Apresentação dos Resultados
Posteriormente, os pesquisadores apresentaram esses resultados em uma audiência pública no Congresso Nacional. O evento fez parte do IV Seminário Internacional do Marco Legal da Primeira Infância. O seminário visa aperfeiçoar a legislação sancionada em março deste ano, que estabelece políticas públicas para os primeiros anos de vida – de 0 a 6 anos.
Opinião das Autoridades
“Estou muito feliz com o resultado do projeto. O objetivo é mudar uma geração,” afirma Teresa Surita, prefeita de Boa Vista. Ela pretende ampliar a abrangência desse e de outros programas voltados para famílias e crianças até os 6 anos. Teresa destaca a importância do investimento na primeira infância. Afinal, é durante a primeira infância que acontecem as principais conexões do cérebro. Os maiores resultados serão percebidos quando essas crianças tiverem cerca de 15 anos. É um investimento de longo prazo.
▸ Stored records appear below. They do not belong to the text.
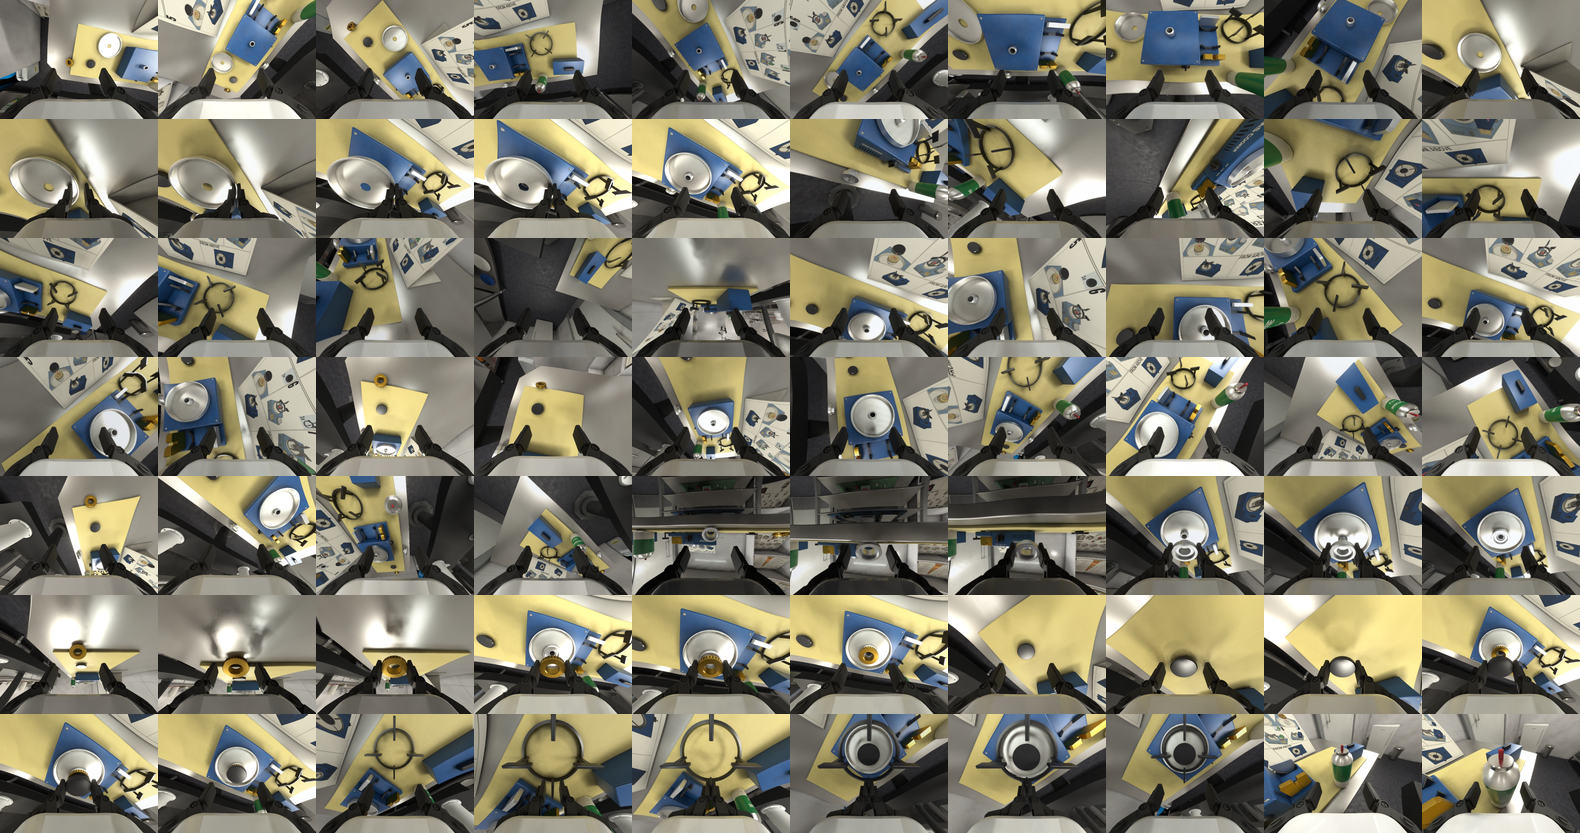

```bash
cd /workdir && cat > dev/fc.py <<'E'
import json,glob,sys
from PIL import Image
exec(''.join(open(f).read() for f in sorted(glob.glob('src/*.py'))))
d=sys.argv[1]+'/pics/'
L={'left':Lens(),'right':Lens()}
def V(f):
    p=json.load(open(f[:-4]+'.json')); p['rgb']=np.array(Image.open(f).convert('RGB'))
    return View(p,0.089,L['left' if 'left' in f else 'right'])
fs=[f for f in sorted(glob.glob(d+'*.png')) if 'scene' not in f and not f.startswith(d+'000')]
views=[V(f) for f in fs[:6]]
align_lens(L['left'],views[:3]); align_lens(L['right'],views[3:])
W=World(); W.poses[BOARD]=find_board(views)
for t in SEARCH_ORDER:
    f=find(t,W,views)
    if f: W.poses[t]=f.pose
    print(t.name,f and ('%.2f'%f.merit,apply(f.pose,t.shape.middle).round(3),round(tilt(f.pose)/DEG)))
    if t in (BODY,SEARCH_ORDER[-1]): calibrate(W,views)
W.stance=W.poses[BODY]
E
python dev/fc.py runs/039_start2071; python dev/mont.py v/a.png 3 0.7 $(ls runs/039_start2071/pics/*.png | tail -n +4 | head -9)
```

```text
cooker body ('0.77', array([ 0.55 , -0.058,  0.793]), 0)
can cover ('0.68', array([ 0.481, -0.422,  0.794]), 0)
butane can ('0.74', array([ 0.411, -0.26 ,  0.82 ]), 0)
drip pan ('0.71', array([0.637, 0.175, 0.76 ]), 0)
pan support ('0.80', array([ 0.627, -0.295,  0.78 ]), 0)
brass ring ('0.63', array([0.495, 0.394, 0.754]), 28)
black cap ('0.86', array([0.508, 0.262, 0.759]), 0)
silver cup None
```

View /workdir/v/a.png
Fortalecimento do Vínculo Familiar
Finalmente, Teresa também destaca o fortalecimento do vínculo entre pais e filhos como um dos grandes méritos da pesquisa. Regilda concorda com ela. “Hoje, além de o meu filho ser muito mais curioso e inteligente, estamos muito mais próximos,” diz Regilda. “Dou muito mais atenção a ele. Para mim, ler com ele não é uma obrigação, é algo prazeroso.”